In houses in deep-snow country, such as the Shinshū (信州), Echigo (越後), and Tо̄hoku (東北) regions, there is design device in which the main everyday living area, the cha-no-ma (茶の間) or hiroma (広間), is positioned more or less at the centre of the house, and made into a full-height atrium (fuki-nuki 吹抜き, lit. ‘blow through’) space that extends right up to the underside of the roof; over this space a high side light or lantern window (akari-tori no mado 明りとりの窓 ‘light taking window’) rises high above the roof, so that even when the house is buried deep in snow the centre of the interior is not too dim. In such houses, the fuki-nuki room is also used as the ‘stairwell’ of ‘stair hall’ (kaidan-shitsu 階段室 lit. ‘stair room’), as seen in the image below, a townhouse (machiya 町家) in Takada City (Takada-shi 高田市), Echigo.
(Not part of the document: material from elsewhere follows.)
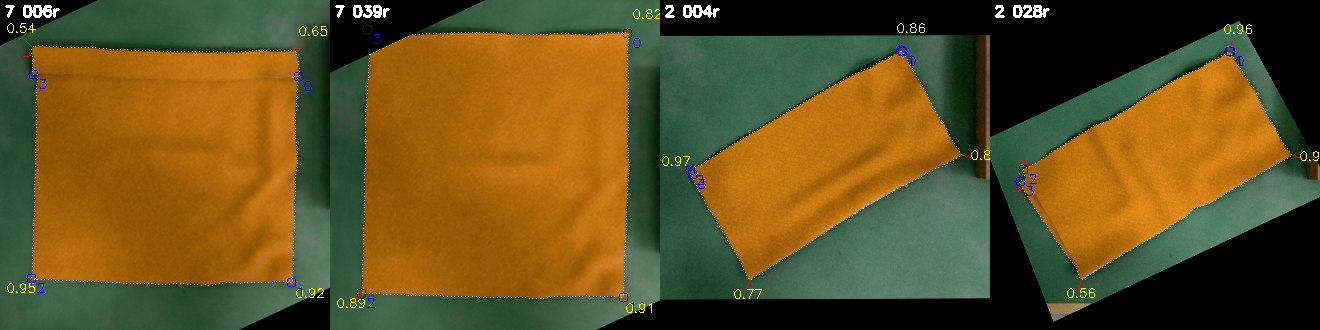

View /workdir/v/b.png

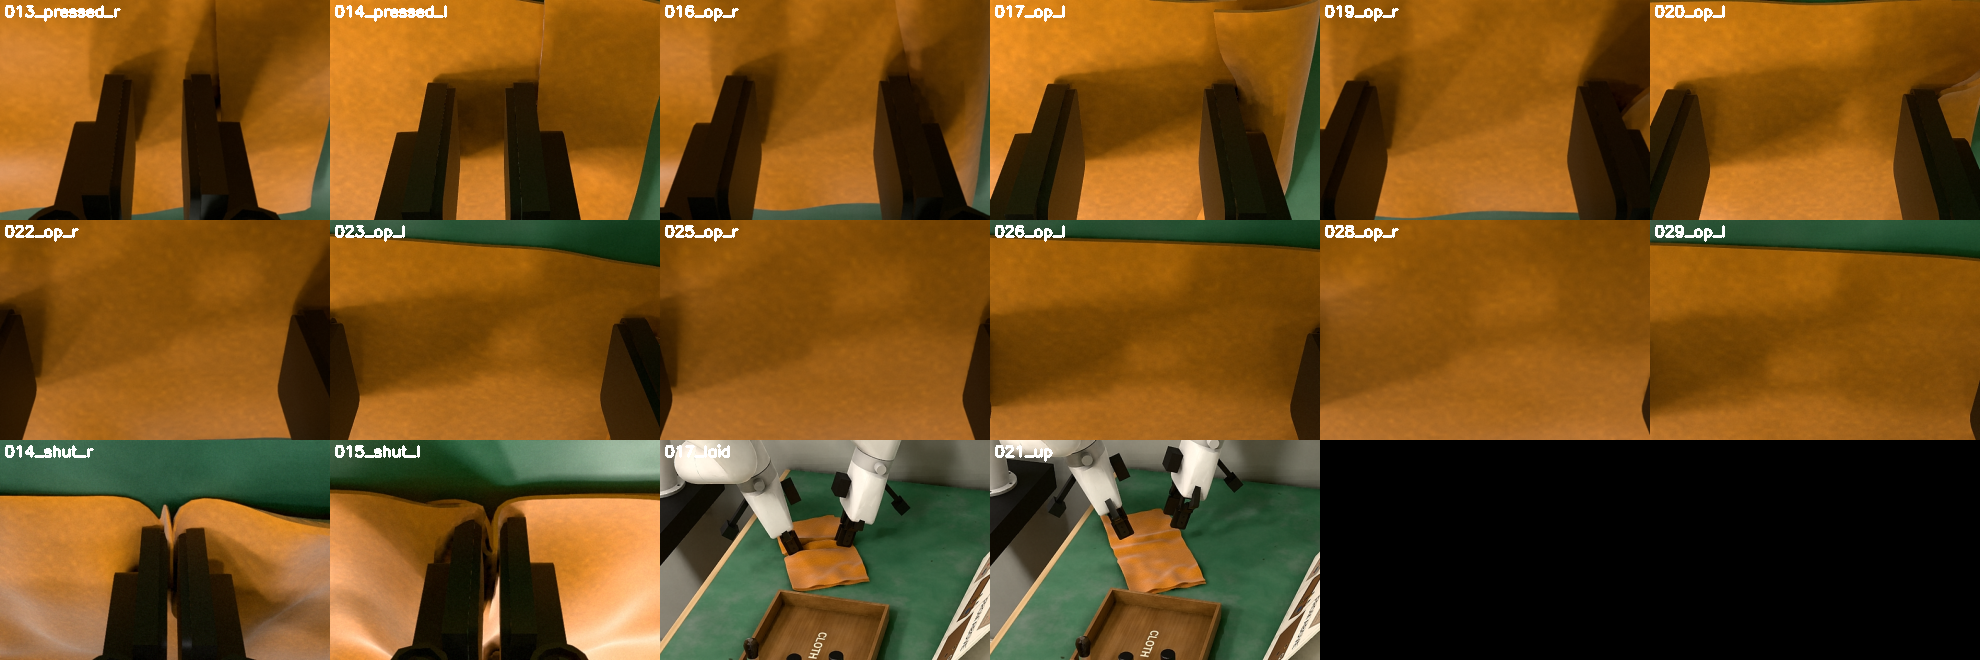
A machiya in which the ‘living room’ (cha-no-ma 茶の間, lit. ‘tea space’) is an atrium (fuki-nuki 吹抜き) space, with a lantern window (ten-mado 天窓) built on the roof above for natural illumination in times of deep snow; it serves also as the ‘stair room’ (kaidan-shitsu 階段室). Niigata Prefecture.
In the same city, there are also houses in which the ‘back boards’ (ura-ita 裏板) to the underside of the stairs are laid with gaps, like a grating (sunoko 簀の子), and the gaps papered over, so that light can reach even the space under the stairs, revealing the desire of people in snow country for natural light, no matter how little.
In Western homes, at least in those of the wealthy, the stair hall (kaidan-shitsu 階段室) is given prominence in the interior composition, an arrangement familiar to the Japanese from the many movies in which the staircase is the backdrop against which dramatic scenes unfold. In Japan, perhaps because there was no such tradition of multi-storey living, staircases are generally insubstantial elements. The staircases of the atrium ‘living rooms’ of inns (ryokan 旅館) on the roads of the north country (Hokkoku 北国) and other places, however, could be spectacular interior structures winding upwards over two or three levels. The ‘stair rooms’ (kaidan-shitsu 階段室) of inns such as the pre-war three-storey Taizan-kan (對山館 or 対山館) in Shinano О̄machi (信濃大町), Nagano Prefecture, in Japan’s Northern Alps, were especially magnificent examples. A wide staircase at the centre-front of the hiroma branched from a landing (chūdan 中段) called the odori-ba (踊り場, ‘dancing place’) to the left and right to upper floor corridors (rо̄ka 廊下), and from them to stairs leading to a floor above that: a style of stair construction apparently imported from the West in the early Meiji period (Meiji jidai 明治時代, 1868 - 1912).
Exterior of the Taizan-kan (對山館 or 対山館) in Shinano О̄machi (信濃大町), Nagano Prefecture.
The ‘Y-form’ (wai-ji gata Y字型) stairs and upper gangway of the Shinmutsu Inn (Shinmutsu Ryokan 新むつ旅館) in Hachinohe City (Hachinohe-shi 八戸市), Aomori Prefecture, built in 1898, the 31st year of the Meiji period (Meiji san-jū ichi nen 明治31年).
The gangway of the Shinmutsu Inn (Shinmutsu Ryokan 新むつ旅館) in Hachinohe City (Hachinohe-shi 八戸市), Aomori Prefecture.
Exterior view of the Shinmutsu Inn (Shinmutsu Ryokan 新むつ旅館) in Hachinohe City (Hachinohe-shi 八戸市), Aomori Prefecture.
162 A machiya in the Tо̄hoku (東北) region, with an atrium (fuki-nuki 吹抜き) style ‘living room’ (jо̄i 常居). Murakami family (Murakami-ke 村上家) residence, Iwate Prefecture.
A ‘bending stair’ (magari-ori kaidan 曲折階段) that links three or four levels with a series of quarter-turns. Kobayashi Inn (Kobayashi Ryokan 小林旅館), Akita Prefecture.